The sarcophagus was found near the pyramid of King Unas, one of the oldest relics in Saqqara, according to Egypt’s Supreme Council of Antiquities.
The pink sarcophagus was decorated with the name of its owner Ptah-M-Wiah, along with scenes depicting the sons of the ancient Egyptian god Horus and a prayer to protect the deceased, according to the council's statement.
The outside of the coffin was sculpted in the likeness of the deceased and showed him holding the “djed” of the god Osiris, a stone pillar that symbolises Osiris’s backbone, in one hand, and the "tyet" or girdle of the goddess Isis in the other. His hands are crossed over his chest.
The tomb of Ptah-M-Wiah was found in October during the mission's previous excavation season, but his sarcophagus had been left buried.
The team at the time found stone and clay relics at the site of the tomb, including pillars which are a tribute to the ancient Egyptian god Osiris. Despite damage, one of the walls of the tomb was left standing.
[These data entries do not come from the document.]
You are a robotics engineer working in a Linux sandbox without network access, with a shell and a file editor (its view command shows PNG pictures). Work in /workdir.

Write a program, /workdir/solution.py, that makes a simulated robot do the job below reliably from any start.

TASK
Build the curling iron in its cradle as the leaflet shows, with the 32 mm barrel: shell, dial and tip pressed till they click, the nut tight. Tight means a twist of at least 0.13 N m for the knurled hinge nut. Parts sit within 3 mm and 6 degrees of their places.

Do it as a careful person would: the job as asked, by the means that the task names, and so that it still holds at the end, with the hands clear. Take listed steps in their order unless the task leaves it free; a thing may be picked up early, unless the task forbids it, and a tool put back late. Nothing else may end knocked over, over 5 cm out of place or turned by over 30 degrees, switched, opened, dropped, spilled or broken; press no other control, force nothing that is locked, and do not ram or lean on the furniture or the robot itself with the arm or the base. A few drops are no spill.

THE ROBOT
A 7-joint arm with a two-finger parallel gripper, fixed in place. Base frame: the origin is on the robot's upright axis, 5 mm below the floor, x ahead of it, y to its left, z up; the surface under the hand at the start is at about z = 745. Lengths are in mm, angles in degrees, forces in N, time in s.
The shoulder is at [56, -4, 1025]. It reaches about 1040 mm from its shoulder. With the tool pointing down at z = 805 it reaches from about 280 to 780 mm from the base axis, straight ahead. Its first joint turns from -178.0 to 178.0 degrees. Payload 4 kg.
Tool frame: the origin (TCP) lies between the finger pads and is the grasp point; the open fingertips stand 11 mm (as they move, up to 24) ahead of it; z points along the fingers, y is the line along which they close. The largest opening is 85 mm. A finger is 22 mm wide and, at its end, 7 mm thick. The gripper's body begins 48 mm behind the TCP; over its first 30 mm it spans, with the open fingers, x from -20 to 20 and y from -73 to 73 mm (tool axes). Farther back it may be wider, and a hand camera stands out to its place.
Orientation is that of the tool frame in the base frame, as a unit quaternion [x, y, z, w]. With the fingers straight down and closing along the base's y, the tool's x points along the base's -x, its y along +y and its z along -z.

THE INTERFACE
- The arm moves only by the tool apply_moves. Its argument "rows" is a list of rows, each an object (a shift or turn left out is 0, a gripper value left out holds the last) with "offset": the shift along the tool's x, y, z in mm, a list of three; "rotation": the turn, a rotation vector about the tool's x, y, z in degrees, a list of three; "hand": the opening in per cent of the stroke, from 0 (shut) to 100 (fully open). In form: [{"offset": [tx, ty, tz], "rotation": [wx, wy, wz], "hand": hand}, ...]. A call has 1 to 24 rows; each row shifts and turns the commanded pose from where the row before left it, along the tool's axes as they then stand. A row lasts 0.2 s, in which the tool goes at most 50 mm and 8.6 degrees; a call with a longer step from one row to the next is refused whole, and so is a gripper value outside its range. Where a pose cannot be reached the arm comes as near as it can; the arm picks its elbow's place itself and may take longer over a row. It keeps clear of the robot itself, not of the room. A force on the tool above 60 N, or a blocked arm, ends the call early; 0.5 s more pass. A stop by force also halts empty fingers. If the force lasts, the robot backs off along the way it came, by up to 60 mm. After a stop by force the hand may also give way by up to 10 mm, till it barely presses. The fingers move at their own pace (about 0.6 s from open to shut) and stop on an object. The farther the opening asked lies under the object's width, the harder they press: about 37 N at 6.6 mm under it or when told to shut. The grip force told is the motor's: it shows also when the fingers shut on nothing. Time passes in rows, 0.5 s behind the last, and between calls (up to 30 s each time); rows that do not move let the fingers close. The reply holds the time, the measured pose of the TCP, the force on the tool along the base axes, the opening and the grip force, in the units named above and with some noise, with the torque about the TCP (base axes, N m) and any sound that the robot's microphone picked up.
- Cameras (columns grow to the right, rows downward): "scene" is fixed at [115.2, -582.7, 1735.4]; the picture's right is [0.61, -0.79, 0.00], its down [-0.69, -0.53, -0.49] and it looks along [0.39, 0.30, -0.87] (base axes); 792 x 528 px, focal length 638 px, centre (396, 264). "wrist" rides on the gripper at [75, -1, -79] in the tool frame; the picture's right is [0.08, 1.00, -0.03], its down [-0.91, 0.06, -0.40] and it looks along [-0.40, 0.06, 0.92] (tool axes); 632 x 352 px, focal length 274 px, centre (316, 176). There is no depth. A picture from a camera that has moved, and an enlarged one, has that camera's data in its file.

It is decorated with a large painting depicting a procession of people carrying offerings, which ends with a scene of a calf being slaughtered.
Dr Ola El Aguizy, who heads the Cairo University mission that unearthed the sarcophagus, said the coffin was found in a burial chamber in the middle of the cemetery.
She said a piece near the top of the coffin had been smashed off, indicating it had been robbed in the past, like many ancient Egyptian relics.
The broken piece was found nearby and reattached to the sarcophagus, she said.
Dr Mustafa Waziri, Secretary General of the antiquities council, said the discovery is significant because of Ptah-M-Wiah’s prominence in the court of Ramses II, also known as Ramses the Great, one of the most celebrated pharaohs of ancient Egypt.
In addition to managing Ramses II’s funerary temple in Thebes, Ptah-M-Wiah also held the positions of royal scribe, chief supervisor of livestock and head of the treasury.
“What also makes this tomb unique is the area it was found in,” Dr El Aguizy told The National.
“A number of very important military leaders, statesmen and aristocrats were buried there, most of whom date back to the reign of Ramses II.”
The ministry intends to open the tomb for visitors to the Saqqara necropolis after it completes its excavation efforts in the area.